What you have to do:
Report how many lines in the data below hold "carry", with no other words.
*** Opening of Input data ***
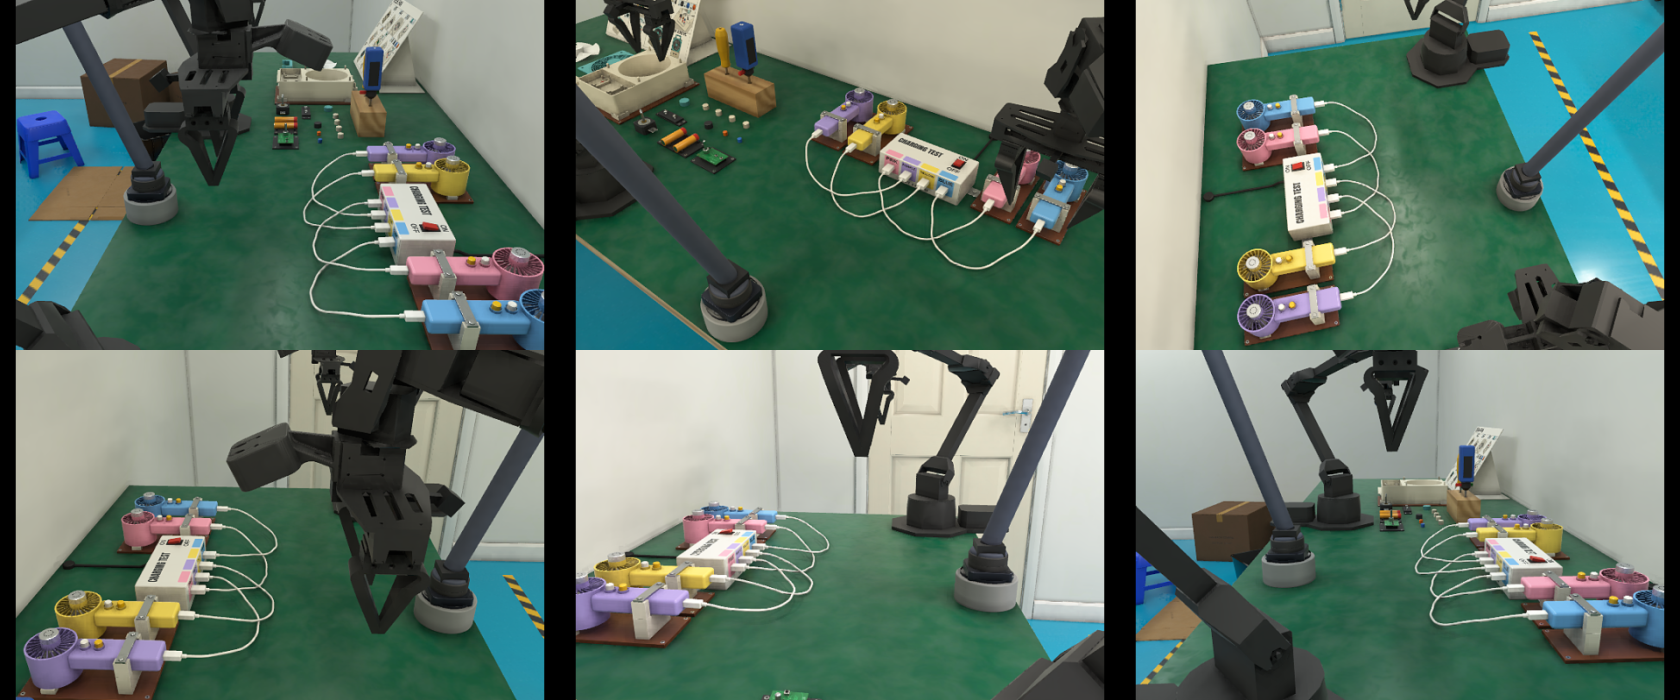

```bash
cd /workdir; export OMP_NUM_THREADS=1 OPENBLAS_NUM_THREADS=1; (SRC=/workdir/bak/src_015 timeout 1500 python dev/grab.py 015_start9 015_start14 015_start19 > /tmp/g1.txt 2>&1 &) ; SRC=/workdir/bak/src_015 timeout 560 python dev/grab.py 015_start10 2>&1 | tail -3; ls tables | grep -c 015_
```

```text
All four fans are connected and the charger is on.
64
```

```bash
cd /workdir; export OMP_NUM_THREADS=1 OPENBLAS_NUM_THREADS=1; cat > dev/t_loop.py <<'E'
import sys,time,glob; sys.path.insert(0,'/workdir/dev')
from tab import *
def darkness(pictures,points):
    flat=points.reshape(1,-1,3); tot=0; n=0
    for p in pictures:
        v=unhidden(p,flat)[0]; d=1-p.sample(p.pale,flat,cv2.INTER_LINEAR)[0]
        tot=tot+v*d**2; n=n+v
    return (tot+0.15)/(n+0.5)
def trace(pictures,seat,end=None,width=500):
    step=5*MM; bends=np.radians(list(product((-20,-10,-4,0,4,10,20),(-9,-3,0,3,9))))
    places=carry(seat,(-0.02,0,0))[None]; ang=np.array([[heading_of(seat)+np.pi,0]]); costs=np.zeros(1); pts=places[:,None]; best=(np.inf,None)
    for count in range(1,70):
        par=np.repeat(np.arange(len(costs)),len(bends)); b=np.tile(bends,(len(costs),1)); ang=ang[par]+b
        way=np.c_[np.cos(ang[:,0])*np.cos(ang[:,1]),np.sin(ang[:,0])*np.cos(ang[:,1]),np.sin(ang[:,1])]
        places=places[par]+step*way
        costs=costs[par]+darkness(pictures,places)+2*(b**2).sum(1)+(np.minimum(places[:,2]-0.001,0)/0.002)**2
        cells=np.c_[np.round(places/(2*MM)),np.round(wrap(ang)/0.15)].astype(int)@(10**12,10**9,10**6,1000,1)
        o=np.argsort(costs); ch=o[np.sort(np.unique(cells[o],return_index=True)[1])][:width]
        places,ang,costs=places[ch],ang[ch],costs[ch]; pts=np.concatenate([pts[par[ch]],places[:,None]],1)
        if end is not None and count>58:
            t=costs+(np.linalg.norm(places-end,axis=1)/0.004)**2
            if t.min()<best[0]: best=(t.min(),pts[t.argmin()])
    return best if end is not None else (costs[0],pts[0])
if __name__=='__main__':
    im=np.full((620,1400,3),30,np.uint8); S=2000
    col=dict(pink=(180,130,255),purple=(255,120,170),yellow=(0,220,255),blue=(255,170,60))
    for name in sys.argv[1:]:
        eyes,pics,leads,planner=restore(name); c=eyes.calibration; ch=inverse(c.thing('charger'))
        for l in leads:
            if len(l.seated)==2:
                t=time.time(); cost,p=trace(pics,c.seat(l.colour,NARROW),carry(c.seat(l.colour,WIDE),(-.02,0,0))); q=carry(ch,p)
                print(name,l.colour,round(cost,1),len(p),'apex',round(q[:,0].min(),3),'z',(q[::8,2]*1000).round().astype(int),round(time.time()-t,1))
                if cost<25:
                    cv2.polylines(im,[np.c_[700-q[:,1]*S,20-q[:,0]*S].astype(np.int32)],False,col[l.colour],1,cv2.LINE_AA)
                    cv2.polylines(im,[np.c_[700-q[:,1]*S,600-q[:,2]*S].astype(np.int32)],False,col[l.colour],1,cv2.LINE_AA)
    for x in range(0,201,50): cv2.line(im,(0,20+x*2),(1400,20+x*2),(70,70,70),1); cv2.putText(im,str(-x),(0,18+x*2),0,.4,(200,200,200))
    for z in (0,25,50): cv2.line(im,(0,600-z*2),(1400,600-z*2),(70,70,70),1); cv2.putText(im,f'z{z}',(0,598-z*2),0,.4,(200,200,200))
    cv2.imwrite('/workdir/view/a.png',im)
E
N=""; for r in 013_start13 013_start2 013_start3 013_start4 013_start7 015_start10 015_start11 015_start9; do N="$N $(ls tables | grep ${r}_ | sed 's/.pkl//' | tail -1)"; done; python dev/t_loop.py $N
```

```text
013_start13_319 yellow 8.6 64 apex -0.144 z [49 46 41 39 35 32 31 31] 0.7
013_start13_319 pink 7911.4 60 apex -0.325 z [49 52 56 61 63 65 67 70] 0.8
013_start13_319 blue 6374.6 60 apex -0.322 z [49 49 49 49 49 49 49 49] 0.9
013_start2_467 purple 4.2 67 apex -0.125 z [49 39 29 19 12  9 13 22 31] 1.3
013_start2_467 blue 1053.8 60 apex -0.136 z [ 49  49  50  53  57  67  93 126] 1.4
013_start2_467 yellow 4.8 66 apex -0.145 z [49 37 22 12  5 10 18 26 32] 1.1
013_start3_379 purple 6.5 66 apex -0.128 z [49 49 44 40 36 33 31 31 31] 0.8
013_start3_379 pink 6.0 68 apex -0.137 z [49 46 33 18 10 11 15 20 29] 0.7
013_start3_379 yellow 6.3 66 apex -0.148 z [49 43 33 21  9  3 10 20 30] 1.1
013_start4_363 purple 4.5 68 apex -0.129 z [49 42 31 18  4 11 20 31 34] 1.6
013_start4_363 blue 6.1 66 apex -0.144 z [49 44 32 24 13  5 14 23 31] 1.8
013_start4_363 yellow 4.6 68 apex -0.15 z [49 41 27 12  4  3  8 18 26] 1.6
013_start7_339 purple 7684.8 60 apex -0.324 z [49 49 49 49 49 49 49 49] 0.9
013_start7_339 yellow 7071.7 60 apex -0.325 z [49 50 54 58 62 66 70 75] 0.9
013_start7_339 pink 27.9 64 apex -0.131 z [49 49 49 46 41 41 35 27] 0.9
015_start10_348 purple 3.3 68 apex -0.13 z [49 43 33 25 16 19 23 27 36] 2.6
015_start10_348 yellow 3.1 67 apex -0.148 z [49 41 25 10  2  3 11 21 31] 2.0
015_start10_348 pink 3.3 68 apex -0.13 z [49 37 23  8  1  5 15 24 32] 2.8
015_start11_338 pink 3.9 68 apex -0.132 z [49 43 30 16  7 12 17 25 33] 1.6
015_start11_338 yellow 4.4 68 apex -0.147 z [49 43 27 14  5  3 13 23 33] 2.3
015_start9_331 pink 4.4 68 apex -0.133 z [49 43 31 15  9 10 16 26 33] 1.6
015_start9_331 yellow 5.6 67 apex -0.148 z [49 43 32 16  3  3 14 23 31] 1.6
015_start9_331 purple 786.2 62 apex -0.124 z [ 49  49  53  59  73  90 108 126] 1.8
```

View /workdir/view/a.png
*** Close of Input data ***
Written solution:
2